Seguindo do meio pra frente

“Um belo dia resolvi mudar, e fazer tudo o que eu queria fazer…” ( Rita Lee)

Existem coisas que começam mesmo pelo meio. No meio da vida, da tarde, de um pensamento e principalmente de uma sensação. Assim surgiu o Emotional Food.

Em um momento entre a agitação de uma intensa vida profissional e planos de futuro e a busca pela simplicidade do contato com a terra e da produção de algo que acalentasse a alma. Tenho o privilégio de trabalhar com pessoas e conviver com a sua humanidade e com a minha. Encanta-me ser a fiel depositária do afeto alheio nas relações que vivo, e principalmente, a maneira como, ao nomeá-lo ele encontra sua memória perdida, ou escondida… Gosto muito da memória afetiva ligada as percepções e principalmente às sensações.

Digo tudo isso para contar parte do caminho que essa ideia percorreu até que se ligasse aos meus próprios afetos.

Nossas memórias estão muito ligadas a cheiros, gostos, toques, sons, melodias…  Quero dizer que muitas delas tem uma música própria, um cheiro ou um gosto especial.

E buscando por plenitude e simplicidade encontrei as minhas memórias que cheiravam a doces e tinham o gosto das amoras.

Minha avó fazia geleias e compotas. Vinda de uma família de imigrantes, aprendeu com a mãe a mexer o tacho com cuidado e dedicação para nada desperdiçar e para armazenar alimentos por mais tempo.  Tenho inúmeras memórias cheirosas de infância. Eram compotas, geleias, defumados e muitas outras delícias que levavam muito tempo para fazer e pouco para comer.

Descobri no meio da vida (onde também eu estou…) que minha busca era profunda… Aparentemente estava cansada de não sentir o gosto das frutas, o cheiro nos legumes, de comprar produtos preparados em escala industrial e de me perder daquilo que era importante para mim quando se tratava de alimento. Porque alimento é alimento, deve alimentar o todo , corpo e alma.

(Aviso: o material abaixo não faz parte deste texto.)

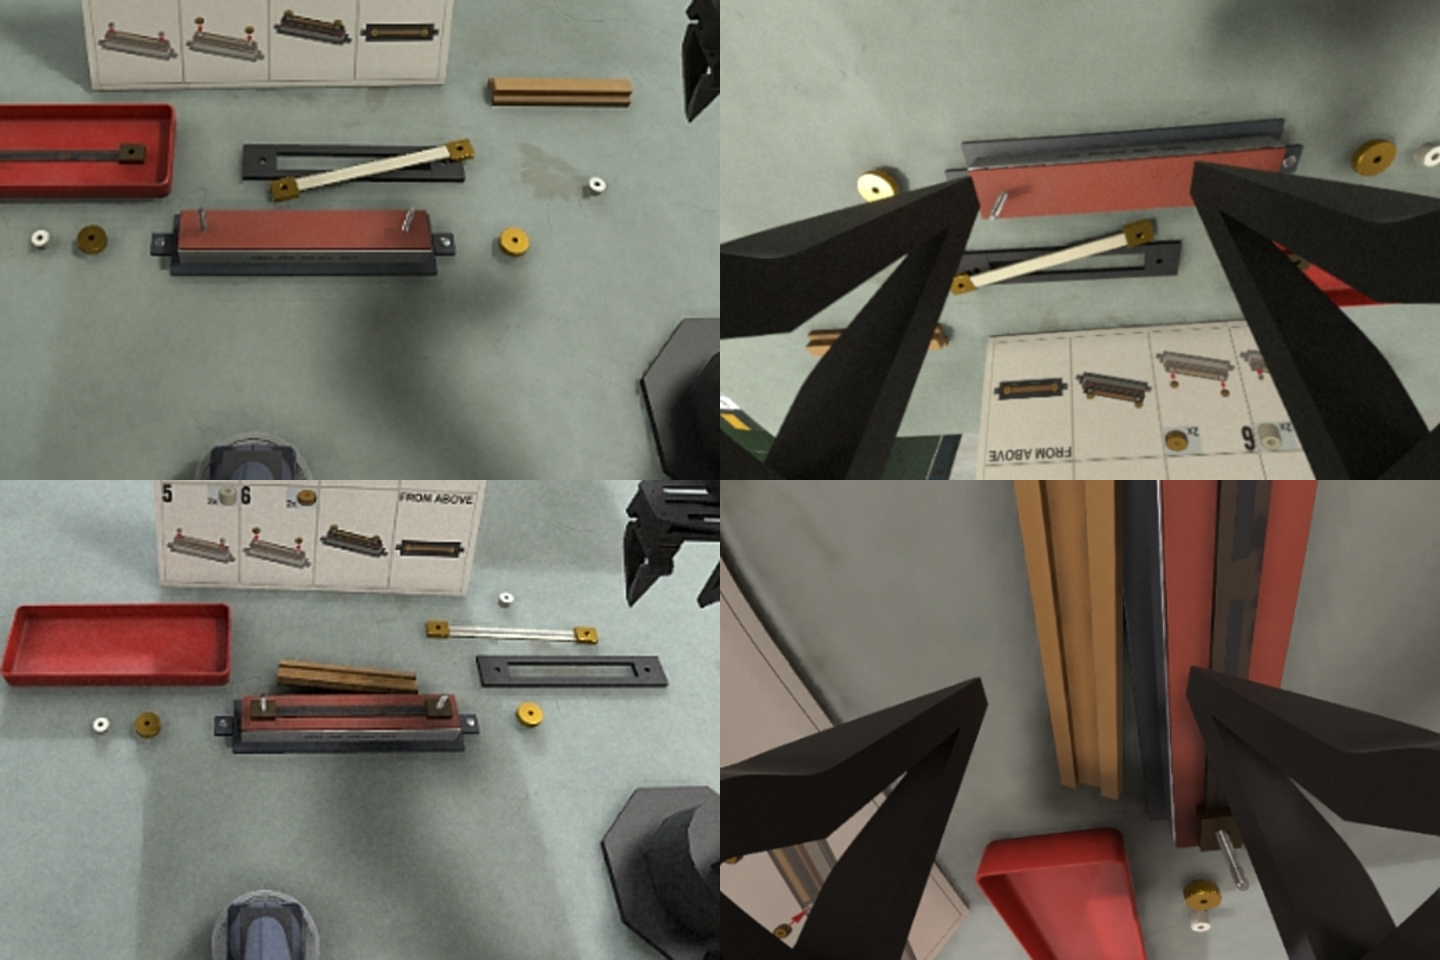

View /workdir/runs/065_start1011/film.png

No entanto, como estou sempre a apurar minha escuta (como se apura o doce que se é…) escutei o que esse meio de caminho me dizia: “Coloque mais gosto e cheiro em sua vida! Faça o que a deixa feliz! Deixe de ser coletiva para ser única. Viva o afeto, sinta o afeto… pois alimento e afeto tem desde nossa primeira mamada uma ligação pra lá de intima. Como aceitar viver sem cheiro e sem gosto? Não se perca deles…”

Foi assim que decidi fazer minha vida mais doce, mais saborosa, mais saudável… Comecei a cozinhar meus próprios doces, minhas próprias geleias, molhos, saladas, chutneys e por aí vai – por que me empolguei mesmo. Queria qualidade! Queria a terra, o natural, o orgânico! Abaixo o agrotóxico, o BPA, as caixas Tetra-pak, as latas… Afinal de que estava alimentando a mim e a minha família?

Queria me livrar das camadas tóxicas que protegem o fruto, mas atrapalham o nosso crescimento. Simbólico não?
Decidi que de conservantes, apenas o açúcar e a memória permaneceriam. Descobri que parte de mim ama trabalhar com a escuta e o coração e outra parte precisa movimentar as mãos, sentir o gosto e o cheiro. Decidi colocar afeto no consultório e nas panelas, e minha vida ficou muito mais saborosa, divertida, cheirosa.

Minha avó sempre me disse que fazer um doce não é tarefa simples, leva tempo e paciência. Não se pode aumentar o fogo e mexer rapidamente. Ele tem o seu tempo para apurar, assim como o fruto tem seu tempo de amadurecer.

Nós, por acaso somos diferentes? Convido vocês a nos visitarem! Aqui não há pressa. Não há nada que não seja feito com cuidado, delicadeza, afeto e paciência. Nada que não seja feito com vontade.

Respeitamos a natureza e os frutos de suas estações. Respeitamos quem planta,  quem vende e quem compra. Respeitamos o tempo e reciclamos, pois respeitamos o planeta e a nós mesmos…

Venha cá, venha e sinta o cheiro. Venha e sinta o gosto … Venha e sinta por que se for sentido fará todo o sentido em sua vida!